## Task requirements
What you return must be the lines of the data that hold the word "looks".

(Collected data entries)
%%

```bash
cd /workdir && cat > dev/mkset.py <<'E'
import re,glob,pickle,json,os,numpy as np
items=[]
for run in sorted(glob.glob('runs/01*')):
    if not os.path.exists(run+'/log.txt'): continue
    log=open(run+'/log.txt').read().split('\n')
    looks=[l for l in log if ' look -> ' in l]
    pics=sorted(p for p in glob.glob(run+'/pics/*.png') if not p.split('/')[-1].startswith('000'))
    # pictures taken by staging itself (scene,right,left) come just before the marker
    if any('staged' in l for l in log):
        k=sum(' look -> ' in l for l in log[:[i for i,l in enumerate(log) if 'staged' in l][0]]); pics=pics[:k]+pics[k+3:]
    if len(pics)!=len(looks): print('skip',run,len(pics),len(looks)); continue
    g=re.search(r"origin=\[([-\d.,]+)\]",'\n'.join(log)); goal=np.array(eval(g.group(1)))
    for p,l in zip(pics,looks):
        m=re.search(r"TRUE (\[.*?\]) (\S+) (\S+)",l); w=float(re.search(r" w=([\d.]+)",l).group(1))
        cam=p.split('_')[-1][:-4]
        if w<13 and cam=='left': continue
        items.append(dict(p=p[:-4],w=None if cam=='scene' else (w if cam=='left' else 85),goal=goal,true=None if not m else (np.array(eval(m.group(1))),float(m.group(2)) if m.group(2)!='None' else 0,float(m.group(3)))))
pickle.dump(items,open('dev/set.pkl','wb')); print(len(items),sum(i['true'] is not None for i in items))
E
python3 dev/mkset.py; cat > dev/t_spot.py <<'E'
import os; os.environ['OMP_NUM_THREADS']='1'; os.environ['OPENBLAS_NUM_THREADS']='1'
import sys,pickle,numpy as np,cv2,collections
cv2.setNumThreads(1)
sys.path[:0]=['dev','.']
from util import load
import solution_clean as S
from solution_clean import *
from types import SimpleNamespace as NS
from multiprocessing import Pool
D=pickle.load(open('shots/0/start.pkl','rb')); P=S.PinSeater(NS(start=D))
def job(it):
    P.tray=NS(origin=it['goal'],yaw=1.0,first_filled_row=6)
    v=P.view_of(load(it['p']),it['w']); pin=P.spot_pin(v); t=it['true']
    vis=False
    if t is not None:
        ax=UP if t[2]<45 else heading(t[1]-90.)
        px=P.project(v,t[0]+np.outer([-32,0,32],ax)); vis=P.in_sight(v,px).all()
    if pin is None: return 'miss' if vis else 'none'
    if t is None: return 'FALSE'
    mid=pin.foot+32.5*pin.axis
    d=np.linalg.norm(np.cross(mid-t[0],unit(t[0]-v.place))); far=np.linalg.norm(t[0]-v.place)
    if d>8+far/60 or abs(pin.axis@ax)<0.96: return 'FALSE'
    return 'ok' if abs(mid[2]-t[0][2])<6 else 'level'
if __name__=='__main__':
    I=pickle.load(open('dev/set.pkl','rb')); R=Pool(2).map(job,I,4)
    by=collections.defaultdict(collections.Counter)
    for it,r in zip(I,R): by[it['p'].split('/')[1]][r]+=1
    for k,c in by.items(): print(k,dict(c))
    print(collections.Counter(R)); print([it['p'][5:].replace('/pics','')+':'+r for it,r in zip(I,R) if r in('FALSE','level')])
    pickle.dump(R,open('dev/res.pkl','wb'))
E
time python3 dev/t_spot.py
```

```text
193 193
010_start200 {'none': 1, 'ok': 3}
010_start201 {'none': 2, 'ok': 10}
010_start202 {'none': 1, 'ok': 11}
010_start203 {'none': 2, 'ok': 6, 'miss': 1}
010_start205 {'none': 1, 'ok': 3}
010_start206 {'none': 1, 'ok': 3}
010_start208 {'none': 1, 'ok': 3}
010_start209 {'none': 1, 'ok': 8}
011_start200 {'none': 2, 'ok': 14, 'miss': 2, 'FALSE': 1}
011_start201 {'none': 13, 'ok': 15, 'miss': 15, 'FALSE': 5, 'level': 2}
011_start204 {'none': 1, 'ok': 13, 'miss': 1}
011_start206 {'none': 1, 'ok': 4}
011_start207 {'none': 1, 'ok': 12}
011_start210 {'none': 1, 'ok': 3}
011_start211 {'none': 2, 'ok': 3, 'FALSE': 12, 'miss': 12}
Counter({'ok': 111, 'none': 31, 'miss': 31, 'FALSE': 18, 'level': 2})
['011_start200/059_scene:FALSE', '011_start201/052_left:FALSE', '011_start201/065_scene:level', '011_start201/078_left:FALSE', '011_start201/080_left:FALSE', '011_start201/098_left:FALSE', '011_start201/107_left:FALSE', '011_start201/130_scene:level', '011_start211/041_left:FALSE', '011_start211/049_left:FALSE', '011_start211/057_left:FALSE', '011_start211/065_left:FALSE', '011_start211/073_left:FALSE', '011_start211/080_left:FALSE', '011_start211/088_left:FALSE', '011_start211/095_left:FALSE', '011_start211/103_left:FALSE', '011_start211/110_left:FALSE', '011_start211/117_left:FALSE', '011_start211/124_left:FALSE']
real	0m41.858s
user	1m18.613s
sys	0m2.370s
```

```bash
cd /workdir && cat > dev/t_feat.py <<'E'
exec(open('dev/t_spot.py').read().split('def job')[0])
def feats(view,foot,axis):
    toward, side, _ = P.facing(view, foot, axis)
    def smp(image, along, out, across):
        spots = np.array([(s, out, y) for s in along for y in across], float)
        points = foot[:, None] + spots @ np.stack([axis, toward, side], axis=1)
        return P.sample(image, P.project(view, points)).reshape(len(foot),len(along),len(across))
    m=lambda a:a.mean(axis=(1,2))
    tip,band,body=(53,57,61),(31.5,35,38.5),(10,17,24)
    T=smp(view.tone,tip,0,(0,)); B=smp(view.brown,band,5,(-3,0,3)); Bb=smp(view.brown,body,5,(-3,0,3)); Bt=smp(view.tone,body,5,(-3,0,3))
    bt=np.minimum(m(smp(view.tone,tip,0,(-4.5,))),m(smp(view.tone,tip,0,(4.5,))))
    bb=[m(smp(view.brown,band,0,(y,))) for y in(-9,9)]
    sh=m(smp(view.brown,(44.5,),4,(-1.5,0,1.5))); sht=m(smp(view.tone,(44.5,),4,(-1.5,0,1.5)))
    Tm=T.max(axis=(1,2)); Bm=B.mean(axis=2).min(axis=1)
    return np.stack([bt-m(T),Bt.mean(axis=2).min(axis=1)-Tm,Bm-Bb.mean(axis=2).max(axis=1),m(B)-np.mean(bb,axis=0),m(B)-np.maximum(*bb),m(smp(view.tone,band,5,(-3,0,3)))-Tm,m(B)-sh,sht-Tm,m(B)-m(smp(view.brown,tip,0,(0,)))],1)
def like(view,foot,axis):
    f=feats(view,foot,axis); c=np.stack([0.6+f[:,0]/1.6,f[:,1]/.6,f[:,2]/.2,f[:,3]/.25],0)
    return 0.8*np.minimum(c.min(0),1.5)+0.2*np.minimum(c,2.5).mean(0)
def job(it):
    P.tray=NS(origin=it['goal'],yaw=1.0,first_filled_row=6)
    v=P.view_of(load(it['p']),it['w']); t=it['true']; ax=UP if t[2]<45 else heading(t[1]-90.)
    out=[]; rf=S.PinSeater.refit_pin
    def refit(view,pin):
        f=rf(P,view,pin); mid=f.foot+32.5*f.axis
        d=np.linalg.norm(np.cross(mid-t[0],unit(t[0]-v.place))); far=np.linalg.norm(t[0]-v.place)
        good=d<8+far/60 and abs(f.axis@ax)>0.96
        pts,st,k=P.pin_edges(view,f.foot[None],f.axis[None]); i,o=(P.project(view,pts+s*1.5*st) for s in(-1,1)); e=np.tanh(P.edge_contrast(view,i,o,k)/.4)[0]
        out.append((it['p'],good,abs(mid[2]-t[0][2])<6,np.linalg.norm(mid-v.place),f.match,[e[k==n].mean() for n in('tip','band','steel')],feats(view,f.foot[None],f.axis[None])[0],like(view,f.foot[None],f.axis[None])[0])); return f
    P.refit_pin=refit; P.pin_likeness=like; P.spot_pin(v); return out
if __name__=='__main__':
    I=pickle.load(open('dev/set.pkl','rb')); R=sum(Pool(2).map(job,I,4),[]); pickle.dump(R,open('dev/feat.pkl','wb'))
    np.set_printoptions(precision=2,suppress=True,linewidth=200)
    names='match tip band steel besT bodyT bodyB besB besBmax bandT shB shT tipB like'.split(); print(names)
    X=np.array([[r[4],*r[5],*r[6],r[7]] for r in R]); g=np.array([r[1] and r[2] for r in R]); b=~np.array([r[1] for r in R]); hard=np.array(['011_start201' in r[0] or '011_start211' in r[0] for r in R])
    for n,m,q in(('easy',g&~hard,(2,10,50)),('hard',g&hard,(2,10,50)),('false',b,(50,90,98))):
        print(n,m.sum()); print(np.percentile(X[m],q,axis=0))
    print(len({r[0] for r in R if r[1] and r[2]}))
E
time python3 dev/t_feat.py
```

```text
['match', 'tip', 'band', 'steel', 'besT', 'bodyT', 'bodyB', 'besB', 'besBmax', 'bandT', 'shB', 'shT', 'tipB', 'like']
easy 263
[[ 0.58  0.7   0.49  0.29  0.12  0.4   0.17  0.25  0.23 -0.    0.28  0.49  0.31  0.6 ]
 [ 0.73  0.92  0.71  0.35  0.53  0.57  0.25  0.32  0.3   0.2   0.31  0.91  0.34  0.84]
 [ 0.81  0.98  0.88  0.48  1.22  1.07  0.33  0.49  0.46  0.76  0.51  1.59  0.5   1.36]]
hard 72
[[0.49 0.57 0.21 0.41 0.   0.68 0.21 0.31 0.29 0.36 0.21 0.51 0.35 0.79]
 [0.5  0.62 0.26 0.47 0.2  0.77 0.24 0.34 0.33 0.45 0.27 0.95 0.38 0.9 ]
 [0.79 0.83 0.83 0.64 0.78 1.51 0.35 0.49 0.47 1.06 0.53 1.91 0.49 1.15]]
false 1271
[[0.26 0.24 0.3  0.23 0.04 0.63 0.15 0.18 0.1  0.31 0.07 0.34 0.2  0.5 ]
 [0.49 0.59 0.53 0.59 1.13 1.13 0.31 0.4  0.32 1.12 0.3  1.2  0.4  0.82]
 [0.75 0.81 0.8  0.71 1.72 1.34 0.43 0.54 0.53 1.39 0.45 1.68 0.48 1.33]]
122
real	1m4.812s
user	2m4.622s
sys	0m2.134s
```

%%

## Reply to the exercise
    looks=[l for l in log if ' look -> ' in l]
    if len(pics)!=len(looks): print('skip',run,len(pics),len(looks)); continue
    for p,l in zip(pics,looks):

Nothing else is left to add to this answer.